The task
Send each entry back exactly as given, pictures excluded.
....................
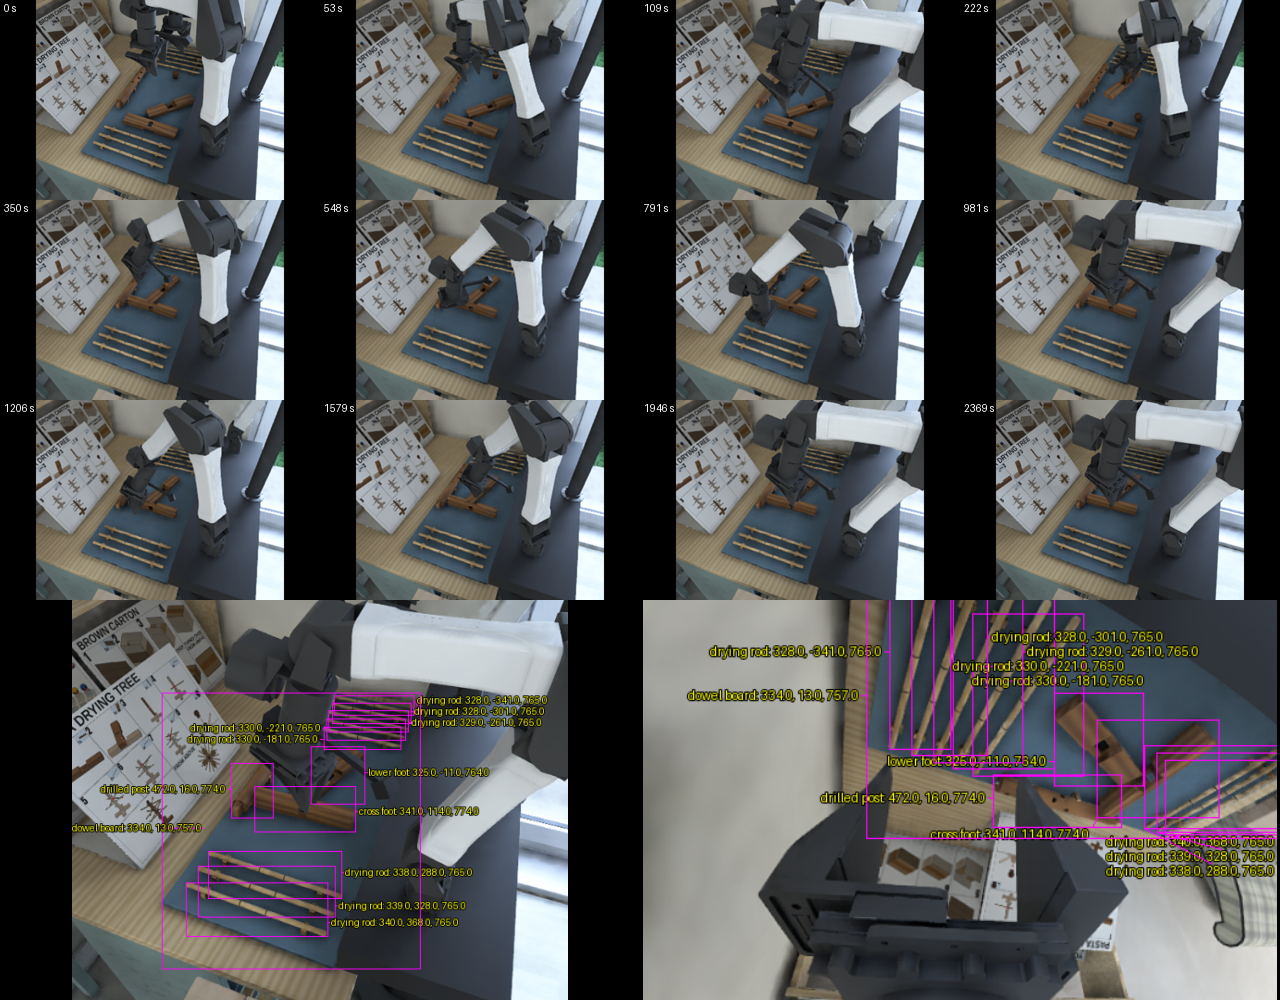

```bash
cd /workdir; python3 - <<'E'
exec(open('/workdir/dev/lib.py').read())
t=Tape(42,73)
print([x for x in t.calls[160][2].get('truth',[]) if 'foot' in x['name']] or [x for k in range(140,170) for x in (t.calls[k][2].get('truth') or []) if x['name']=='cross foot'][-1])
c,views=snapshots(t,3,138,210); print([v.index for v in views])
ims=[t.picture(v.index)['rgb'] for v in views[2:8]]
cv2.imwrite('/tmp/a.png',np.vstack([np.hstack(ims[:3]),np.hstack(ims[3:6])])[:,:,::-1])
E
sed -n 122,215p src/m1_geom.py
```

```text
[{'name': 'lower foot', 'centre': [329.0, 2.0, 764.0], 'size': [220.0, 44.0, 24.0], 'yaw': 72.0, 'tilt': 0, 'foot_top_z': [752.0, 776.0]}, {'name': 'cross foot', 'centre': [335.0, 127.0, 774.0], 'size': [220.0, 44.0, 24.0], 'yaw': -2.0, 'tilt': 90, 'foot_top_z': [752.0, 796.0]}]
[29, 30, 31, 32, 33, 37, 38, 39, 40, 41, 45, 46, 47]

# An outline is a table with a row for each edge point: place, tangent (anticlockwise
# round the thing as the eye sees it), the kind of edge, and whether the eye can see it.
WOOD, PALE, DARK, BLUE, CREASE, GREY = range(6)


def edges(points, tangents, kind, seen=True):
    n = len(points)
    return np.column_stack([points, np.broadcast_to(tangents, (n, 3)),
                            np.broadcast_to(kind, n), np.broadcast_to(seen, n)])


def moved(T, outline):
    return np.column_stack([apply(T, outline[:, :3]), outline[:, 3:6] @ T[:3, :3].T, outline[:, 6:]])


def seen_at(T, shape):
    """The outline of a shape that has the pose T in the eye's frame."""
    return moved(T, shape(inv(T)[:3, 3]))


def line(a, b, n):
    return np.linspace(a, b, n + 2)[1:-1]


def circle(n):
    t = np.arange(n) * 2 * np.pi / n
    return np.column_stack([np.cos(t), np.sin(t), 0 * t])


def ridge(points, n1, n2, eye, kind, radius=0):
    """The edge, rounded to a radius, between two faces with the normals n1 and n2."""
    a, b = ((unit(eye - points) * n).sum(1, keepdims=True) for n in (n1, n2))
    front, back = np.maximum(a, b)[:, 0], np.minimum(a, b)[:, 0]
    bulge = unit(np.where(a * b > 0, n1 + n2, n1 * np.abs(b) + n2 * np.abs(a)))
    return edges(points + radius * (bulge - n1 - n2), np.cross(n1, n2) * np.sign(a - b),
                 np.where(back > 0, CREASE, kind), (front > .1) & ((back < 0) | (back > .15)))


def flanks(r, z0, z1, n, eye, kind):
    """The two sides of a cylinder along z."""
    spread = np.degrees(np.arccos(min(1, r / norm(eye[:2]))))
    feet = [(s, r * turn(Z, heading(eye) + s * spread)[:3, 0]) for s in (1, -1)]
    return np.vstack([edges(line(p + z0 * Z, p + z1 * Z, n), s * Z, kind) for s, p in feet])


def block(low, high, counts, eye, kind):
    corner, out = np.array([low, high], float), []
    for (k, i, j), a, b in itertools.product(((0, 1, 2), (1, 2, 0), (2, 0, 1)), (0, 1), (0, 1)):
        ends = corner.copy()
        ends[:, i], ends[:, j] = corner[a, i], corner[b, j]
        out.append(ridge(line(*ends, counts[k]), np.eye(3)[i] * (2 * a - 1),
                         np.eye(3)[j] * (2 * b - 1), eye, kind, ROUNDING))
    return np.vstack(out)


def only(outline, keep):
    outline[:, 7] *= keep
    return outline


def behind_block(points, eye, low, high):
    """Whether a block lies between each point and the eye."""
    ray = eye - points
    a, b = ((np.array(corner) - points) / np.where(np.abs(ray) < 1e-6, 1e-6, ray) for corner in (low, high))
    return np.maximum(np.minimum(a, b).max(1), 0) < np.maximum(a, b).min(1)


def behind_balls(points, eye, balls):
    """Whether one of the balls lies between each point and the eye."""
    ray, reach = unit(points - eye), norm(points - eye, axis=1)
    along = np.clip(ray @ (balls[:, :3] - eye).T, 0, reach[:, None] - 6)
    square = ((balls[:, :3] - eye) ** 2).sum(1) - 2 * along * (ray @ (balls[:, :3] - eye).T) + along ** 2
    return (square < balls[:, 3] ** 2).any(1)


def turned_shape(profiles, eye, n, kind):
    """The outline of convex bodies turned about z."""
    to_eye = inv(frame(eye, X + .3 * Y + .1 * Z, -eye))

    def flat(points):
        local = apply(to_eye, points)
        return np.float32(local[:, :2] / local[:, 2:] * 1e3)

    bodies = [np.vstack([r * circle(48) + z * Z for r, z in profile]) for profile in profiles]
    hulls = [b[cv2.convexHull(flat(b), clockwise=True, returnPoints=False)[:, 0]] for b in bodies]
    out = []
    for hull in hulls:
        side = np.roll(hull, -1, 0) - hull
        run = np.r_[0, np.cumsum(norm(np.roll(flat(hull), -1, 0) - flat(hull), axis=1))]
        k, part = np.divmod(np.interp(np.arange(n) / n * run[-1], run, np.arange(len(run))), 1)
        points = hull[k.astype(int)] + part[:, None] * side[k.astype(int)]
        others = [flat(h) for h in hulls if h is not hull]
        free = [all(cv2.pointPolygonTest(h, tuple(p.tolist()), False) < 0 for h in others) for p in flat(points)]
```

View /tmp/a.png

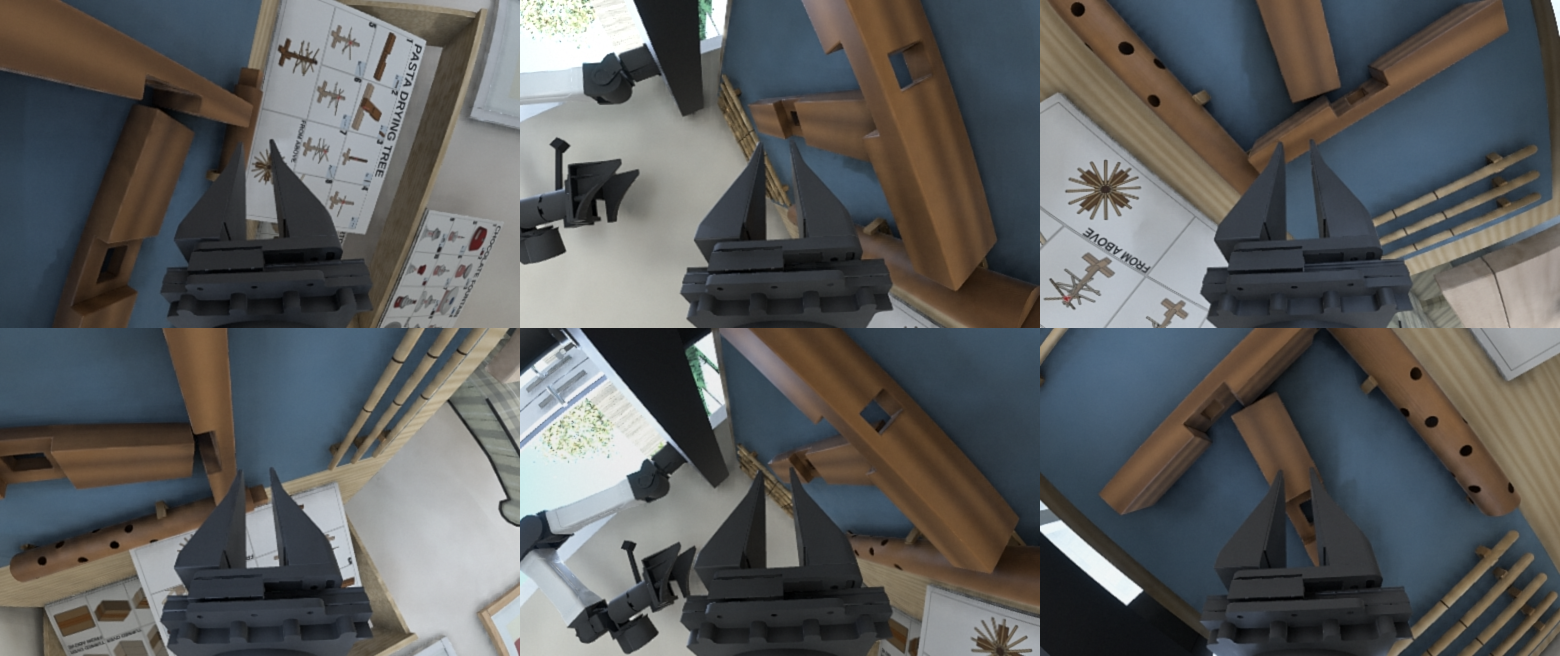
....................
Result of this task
```bash
cd /workdir; python3 - <<'E'
exec(open('/workdir/dev/lib.py').read())
t=Tape(42,73)
print([x for x in t.calls[160][2].get('truth',[]) if 'foot' in x['name']] or [x for k in range(140,170) for x in (t.calls[k][2].get('truth') or []) if x['name']=='cross foot'][-1])
c,views=snapshots(t,3,138,210); print([v.index for v in views])
ims=[t.picture(v.index)['rgb'] for v in views[2:8]]
cv2.imwrite('/tmp/a.png',np.vstack([np.hstack(ims[:3]),np.hstack(ims[3:6])])[:,:,::-1])
E
sed -n 122,215p src/m1_geom.py
```

```text
[{'name': 'lower foot', 'centre': [329.0, 2.0, 764.0], 'size': [220.0, 44.0, 24.0], 'yaw': 72.0, 'tilt': 0, 'foot_top_z': [752.0, 776.0]}, {'name': 'cross foot', 'centre': [335.0, 127.0, 774.0], 'size': [220.0, 44.0, 24.0], 'yaw': -2.0, 'tilt': 90, 'foot_top_z': [752.0, 796.0]}]
[29, 30, 31, 32, 33, 37, 38, 39, 40, 41, 45, 46, 47]

# An outline is a table with a row for each edge point: place, tangent (anticlockwise
# round the thing as the eye sees it), the kind of edge, and whether the eye can see it.
WOOD, PALE, DARK, BLUE, CREASE, GREY = range(6)


def edges(points, tangents, kind, seen=True):
    n = len(points)
    return np.column_stack([points, np.broadcast_to(tangents, (n, 3)),
                            np.broadcast_to(kind, n), np.broadcast_to(seen, n)])


def moved(T, outline):
    return np.column_stack([apply(T, outline[:, :3]), outline[:, 3:6] @ T[:3, :3].T, outline[:, 6:]])


def seen_at(T, shape):
    """The outline of a shape that has the pose T in the eye's frame."""
    return moved(T, shape(inv(T)[:3, 3]))


def line(a, b, n):
    return np.linspace(a, b, n + 2)[1:-1]


def circle(n):
    t = np.arange(n) * 2 * np.pi / n
    return np.column_stack([np.cos(t), np.sin(t), 0 * t])


def ridge(points, n1, n2, eye, kind, radius=0):
    """The edge, rounded to a radius, between two faces with the normals n1 and n2."""
    a, b = ((unit(eye - points) * n).sum(1, keepdims=True) for n in (n1, n2))
    front, back = np.maximum(a, b)[:, 0], np.minimum(a, b)[:, 0]
    bulge = unit(np.where(a * b > 0, n1 + n2, n1 * np.abs(b) + n2 * np.abs(a)))
    return edges(points + radius * (bulge - n1 - n2), np.cross(n1, n2) * np.sign(a - b),
                 np.where(back > 0, CREASE, kind), (front > .1) & ((back < 0) | (back > .15)))


def flanks(r, z0, z1, n, eye, kind):
    """The two sides of a cylinder along z."""
    spread = np.degrees(np.arccos(min(1, r / norm(eye[:2]))))
    feet = [(s, r * turn(Z, heading(eye) + s * spread)[:3, 0]) for s in (1, -1)]
    return np.vstack([edges(line(p + z0 * Z, p + z1 * Z, n), s * Z, kind) for s, p in feet])


def block(low, high, counts, eye, kind):
    corner, out = np.array([low, high], float), []
    for (k, i, j), a, b in itertools.product(((0, 1, 2), (1, 2, 0), (2, 0, 1)), (0, 1), (0, 1)):
        ends = corner.copy()
        ends[:, i], ends[:, j] = corner[a, i], corner[b, j]
        out.append(ridge(line(*ends, counts[k]), np.eye(3)[i] * (2 * a - 1),
                         np.eye(3)[j] * (2 * b - 1), eye, kind, ROUNDING))
    return np.vstack(out)


def only(outline, keep):
    outline[:, 7] *= keep
    return outline


def behind_block(points, eye, low, high):
    """Whether a block lies between each point and the eye."""
    ray = eye - points
    a, b = ((np.array(corner) - points) / np.where(np.abs(ray) < 1e-6, 1e-6, ray) for corner in (low, high))
    return np.maximum(np.minimum(a, b).max(1), 0) < np.maximum(a, b).min(1)


def behind_balls(points, eye, balls):
    """Whether one of the balls lies between each point and the eye."""
    ray, reach = unit(points - eye), norm(points - eye, axis=1)
    along = np.clip(ray @ (balls[:, :3] - eye).T, 0, reach[:, None] - 6)
    square = ((balls[:, :3] - eye) ** 2).sum(1) - 2 * along * (ray @ (balls[:, :3] - eye).T) + along ** 2
    return (square < balls[:, 3] ** 2).any(1)


def turned_shape(profiles, eye, n, kind):
    """The outline of convex bodies turned about z."""
    to_eye = inv(frame(eye, X + .3 * Y + .1 * Z, -eye))

    def flat(points):
        local = apply(to_eye, points)
        return np.float32(local[:, :2] / local[:, 2:] * 1e3)

    bodies = [np.vstack([r * circle(48) + z * Z for r, z in profile]) for profile in profiles]
    hulls = [b[cv2.convexHull(flat(b), clockwise=True, returnPoints=False)[:, 0]] for b in bodies]
    out = []
    for hull in hulls:
        side = np.roll(hull, -1, 0) - hull
        run = np.r_[0, np.cumsum(norm(np.roll(flat(hull), -1, 0) - flat(hull), axis=1))]
        k, part = np.divmod(np.interp(np.arange(n) / n * run[-1], run, np.arange(len(run))), 1)
        points = hull[k.astype(int)] + part[:, None] * side[k.astype(int)]
        others = [flat(h) for h in hulls if h is not hull]
        free = [all(cv2.pointPolygonTest(h, tuple(p.tolist()), False) < 0 for h in others) for p in flat(points)]
```

View /tmp/a.png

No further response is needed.